Tal vez sea demasiado pedirle al “Nuevo Fondo” del que habló el Presidente, más después de haberle negado la posibilidad de conducir el proceso para reestructurar la deuda. Demandaría un compromiso mayúsculo, similar al que tuvo Lagarde para sostener a Macri al borde del precipicio y tendría una única contraprestación: tratar de evitar que el nombre del FMI vuelva a quedar asociado a la crisis terminal y la cesación de pagos.
La presentación de Guzmán en Diputados terminó de aclarar el panorama. El gobierno de los Fernández tiene una preferencia pero se dice atado a una prioridad.
La preferencia es desactivar la bomba como enseña el manual de los profesionales y resolver todo “de forma ordenada”, tal como afirma el ministro en clave diplomática.
Pero según dicen en Casa Rosada, la prioridad está antes: es evitar que la carga de la deuda genere una dinámica autodestructiva y desestabilizante. El plan va a contramano de lo que hacen la mayoría de los países sobreendeudados que, ante la presión de los bonitas, siguen negociando y pagando intereses altos mientras avanzan en un ajuste mayor. Eso, afirman en el peronismo, no va a ocurrir en Argentina.
Antes, está la posibilidad concreta de dejar de pagar la deuda y retornar al submundo del default. Nunca como en esta ocasión el término deadline aplica al caso argentino.
En el peronismo afirman que está la posibilidad concreta de dejar de pagar la deuda y retornar al submundo del default.
Atentos a la platea que los contrata, los consultores del mercado se mueven entre la incredulidad y la histeria. Remarcan que el país de Fernández y Guzmán no tiene ninguna de las ventajas que tenían Néstor Kirchner y Roberto Lavagna en 2003. Como le dijo el director de Ledesma, Gabriel Caamaño, a La Nación: “En ese año, la economía estaba estabilizada, había crecimiento por tercer año consecutivo, la inflación era de un dígito, había superávit gemelos, el contexto internacional era óptimo, Brasil traccionaba como una locomotora y los acreedores venían de cuatro años sin cobrar. Entonces, la Argentina se sentaba desde una posición negociadora completamente distinta. Hoy los acreedores se sientan y ven que el que necesita no caer en default es la Argentina”.
En la lógica del neoperonismo gobernante que Guzmán blanqueó en el Congreso, si hay perdidas, serán para todos y la ruina será generalizada.
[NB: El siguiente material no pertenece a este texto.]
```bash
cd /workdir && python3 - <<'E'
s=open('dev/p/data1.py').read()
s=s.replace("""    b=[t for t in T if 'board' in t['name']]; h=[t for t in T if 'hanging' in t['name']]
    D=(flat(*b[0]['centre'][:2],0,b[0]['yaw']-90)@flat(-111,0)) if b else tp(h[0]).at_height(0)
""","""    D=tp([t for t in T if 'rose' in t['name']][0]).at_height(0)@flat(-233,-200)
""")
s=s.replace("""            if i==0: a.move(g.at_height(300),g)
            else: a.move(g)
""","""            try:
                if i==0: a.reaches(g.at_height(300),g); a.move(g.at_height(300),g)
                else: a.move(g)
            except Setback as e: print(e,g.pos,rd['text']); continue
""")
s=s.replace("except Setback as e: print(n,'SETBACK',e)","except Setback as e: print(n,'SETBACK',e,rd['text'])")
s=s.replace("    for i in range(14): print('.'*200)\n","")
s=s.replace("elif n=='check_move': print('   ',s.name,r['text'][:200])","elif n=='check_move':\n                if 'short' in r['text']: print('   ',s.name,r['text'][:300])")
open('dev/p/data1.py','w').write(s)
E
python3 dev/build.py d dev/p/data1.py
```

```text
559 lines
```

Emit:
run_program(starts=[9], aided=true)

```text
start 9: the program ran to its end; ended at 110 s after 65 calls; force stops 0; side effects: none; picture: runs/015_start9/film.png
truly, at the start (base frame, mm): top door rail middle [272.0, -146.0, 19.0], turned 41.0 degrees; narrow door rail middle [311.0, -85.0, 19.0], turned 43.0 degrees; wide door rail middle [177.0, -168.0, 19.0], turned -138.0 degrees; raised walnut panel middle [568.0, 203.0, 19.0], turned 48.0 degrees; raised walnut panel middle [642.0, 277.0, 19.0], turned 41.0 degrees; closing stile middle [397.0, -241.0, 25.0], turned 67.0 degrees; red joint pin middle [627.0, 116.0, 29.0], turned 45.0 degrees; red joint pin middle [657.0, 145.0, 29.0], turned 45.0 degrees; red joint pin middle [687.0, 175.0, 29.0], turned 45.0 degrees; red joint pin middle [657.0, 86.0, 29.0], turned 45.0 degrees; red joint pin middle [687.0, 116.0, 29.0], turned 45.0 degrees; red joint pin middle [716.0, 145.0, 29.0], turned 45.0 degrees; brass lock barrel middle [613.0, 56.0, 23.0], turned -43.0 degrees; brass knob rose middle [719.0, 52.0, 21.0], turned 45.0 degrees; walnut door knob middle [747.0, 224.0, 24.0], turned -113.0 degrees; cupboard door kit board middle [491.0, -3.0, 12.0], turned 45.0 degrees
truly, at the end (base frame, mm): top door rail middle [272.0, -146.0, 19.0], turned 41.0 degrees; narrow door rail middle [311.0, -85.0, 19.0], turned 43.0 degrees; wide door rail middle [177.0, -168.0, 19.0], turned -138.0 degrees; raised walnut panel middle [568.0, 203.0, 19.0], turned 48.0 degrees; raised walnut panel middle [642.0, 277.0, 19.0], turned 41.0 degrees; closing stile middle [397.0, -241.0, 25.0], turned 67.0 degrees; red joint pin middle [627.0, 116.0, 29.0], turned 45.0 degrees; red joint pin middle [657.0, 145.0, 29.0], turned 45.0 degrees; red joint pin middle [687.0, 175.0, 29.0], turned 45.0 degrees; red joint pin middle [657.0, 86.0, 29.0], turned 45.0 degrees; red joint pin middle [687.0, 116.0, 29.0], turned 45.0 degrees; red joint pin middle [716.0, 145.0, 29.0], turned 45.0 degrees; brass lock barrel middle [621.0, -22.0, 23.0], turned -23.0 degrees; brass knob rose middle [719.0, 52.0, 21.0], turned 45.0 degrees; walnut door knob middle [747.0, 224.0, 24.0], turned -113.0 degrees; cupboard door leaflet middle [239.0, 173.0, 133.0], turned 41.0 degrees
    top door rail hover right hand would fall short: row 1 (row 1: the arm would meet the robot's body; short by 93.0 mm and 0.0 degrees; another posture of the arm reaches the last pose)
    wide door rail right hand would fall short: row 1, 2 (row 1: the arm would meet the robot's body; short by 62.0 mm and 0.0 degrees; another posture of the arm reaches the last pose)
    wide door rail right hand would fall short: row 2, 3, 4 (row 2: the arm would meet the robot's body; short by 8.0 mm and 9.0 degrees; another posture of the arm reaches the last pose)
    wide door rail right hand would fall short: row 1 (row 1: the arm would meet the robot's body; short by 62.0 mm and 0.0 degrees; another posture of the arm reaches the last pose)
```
En Economía afirman que los grandes hedge funds que filtran a los medios amigos sus pareceres atentan contra sus propios intereses y bajan así los precios de los bonos. Es un daño colateral de una situación beneficiosa en la que sus puntos de vista dominan la discusión del día a día, aunque aparecen sin coordinación aparente. “Hacen bien en atacar individualmente, pero cuando lo hacen todos juntos se hacen daño a sí mismos”, dice un funcionario que trabaja por la “reestructuración profunda” de la deuda.
Se acepte o no, el peronismo está en una situación inédita, una estrechez bastante parecida a la asfixia. La bomba no terminó de estallar y el default aparece por primera vez como un camino posible. Sólo un elemento no se condice con la emergencia: la distancia con la que la mayor parte de los votantes del Frente de Todos miran la escena que altera los nervios de los grandes especuladores y pone en juego la suerte del gobierno.
Como si el panperonismo fuera una fuerza dormida y sin dirección, que no se prepara para asumir la posibilidad real de un acuerdo que fracasa. Y de sus consecuencias.